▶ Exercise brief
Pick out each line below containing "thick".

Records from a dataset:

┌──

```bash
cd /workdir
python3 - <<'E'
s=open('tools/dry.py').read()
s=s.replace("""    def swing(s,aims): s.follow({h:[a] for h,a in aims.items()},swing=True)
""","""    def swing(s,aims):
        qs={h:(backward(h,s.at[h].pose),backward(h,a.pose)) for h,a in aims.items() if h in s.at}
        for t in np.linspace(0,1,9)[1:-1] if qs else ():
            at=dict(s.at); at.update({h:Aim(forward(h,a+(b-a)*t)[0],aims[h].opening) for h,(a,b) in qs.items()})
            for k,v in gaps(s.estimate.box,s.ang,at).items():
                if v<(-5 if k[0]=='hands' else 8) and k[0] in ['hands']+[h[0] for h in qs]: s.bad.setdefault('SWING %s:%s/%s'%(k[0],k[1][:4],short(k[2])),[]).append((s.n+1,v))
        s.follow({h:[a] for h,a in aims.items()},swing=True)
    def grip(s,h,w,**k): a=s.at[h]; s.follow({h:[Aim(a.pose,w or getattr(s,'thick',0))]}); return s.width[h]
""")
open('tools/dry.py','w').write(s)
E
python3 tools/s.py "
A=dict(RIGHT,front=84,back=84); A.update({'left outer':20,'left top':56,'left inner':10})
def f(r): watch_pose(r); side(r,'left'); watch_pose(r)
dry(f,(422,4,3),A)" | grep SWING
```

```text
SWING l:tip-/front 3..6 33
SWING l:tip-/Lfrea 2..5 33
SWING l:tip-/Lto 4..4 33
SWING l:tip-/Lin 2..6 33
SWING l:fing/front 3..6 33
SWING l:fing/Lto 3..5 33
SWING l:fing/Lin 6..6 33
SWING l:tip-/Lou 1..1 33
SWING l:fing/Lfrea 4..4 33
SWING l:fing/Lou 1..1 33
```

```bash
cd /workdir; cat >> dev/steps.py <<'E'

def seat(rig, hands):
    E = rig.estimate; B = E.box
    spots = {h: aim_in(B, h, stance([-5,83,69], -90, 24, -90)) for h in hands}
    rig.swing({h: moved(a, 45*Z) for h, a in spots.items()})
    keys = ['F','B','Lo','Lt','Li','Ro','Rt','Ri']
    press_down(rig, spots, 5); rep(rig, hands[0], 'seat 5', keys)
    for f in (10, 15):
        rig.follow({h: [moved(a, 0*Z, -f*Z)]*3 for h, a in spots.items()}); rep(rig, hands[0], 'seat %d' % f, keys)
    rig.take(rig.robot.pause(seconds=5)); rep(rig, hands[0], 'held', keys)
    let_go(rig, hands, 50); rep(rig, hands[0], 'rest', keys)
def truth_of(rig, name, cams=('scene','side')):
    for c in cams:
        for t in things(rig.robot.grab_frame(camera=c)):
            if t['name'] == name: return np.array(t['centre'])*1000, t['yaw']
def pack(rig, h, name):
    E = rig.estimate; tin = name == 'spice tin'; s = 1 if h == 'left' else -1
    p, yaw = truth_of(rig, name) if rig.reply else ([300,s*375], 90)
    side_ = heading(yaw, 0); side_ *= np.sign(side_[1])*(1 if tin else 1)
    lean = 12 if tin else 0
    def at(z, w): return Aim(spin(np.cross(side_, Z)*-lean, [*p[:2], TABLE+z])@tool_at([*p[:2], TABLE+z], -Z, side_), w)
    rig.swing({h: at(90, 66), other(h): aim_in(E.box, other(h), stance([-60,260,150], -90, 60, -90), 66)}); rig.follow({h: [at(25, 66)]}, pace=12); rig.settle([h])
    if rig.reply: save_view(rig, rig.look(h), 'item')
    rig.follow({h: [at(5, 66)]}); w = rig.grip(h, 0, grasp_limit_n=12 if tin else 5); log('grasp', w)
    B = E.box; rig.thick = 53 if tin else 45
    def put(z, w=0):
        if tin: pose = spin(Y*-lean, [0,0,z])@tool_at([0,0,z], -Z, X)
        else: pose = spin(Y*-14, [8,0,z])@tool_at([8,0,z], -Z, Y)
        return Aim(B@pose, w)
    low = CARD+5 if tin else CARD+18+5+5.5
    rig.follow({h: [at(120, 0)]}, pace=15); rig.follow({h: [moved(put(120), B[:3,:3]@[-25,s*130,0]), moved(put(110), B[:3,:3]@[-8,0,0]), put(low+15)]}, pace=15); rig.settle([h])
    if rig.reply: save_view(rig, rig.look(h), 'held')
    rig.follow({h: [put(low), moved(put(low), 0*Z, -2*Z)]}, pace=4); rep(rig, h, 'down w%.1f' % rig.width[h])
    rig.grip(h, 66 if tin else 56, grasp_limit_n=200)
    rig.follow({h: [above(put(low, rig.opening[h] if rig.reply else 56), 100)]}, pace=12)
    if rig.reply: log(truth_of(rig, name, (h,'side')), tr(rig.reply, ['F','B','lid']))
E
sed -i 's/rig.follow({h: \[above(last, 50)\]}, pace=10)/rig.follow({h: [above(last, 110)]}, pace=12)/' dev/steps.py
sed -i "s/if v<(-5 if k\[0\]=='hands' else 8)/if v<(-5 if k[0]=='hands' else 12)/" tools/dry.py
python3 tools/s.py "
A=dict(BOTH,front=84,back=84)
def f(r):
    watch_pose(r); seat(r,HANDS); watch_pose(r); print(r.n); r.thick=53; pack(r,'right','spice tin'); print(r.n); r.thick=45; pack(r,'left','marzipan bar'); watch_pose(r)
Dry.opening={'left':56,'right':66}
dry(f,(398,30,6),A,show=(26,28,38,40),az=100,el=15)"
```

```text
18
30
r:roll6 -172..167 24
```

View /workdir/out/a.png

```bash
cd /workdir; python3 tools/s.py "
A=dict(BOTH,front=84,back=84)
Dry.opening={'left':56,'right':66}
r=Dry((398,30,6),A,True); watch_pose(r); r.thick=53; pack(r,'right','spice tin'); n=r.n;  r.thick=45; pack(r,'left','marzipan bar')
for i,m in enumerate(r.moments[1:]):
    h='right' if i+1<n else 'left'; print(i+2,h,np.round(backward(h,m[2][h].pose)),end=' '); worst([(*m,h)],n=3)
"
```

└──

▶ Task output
    def grip(s,h,w,**k): a=s.at[h]; s.follow({h:[Aim(a.pose,w or getattr(s,'thick',0))]}); return s.width[h]
    B = E.box; rig.thick = 53 if tin else 45
    watch_pose(r); seat(r,HANDS); watch_pose(r); print(r.n); r.thick=53; pack(r,'right','spice tin'); print(r.n); r.thick=45; pack(r,'left','marzipan bar'); watch_pose(r)
r=Dry((398,30,6),A,True); watch_pose(r); r.thick=53; pack(r,'right','spice tin'); n=r.n;  r.thick=45; pack(r,'left','marzipan bar')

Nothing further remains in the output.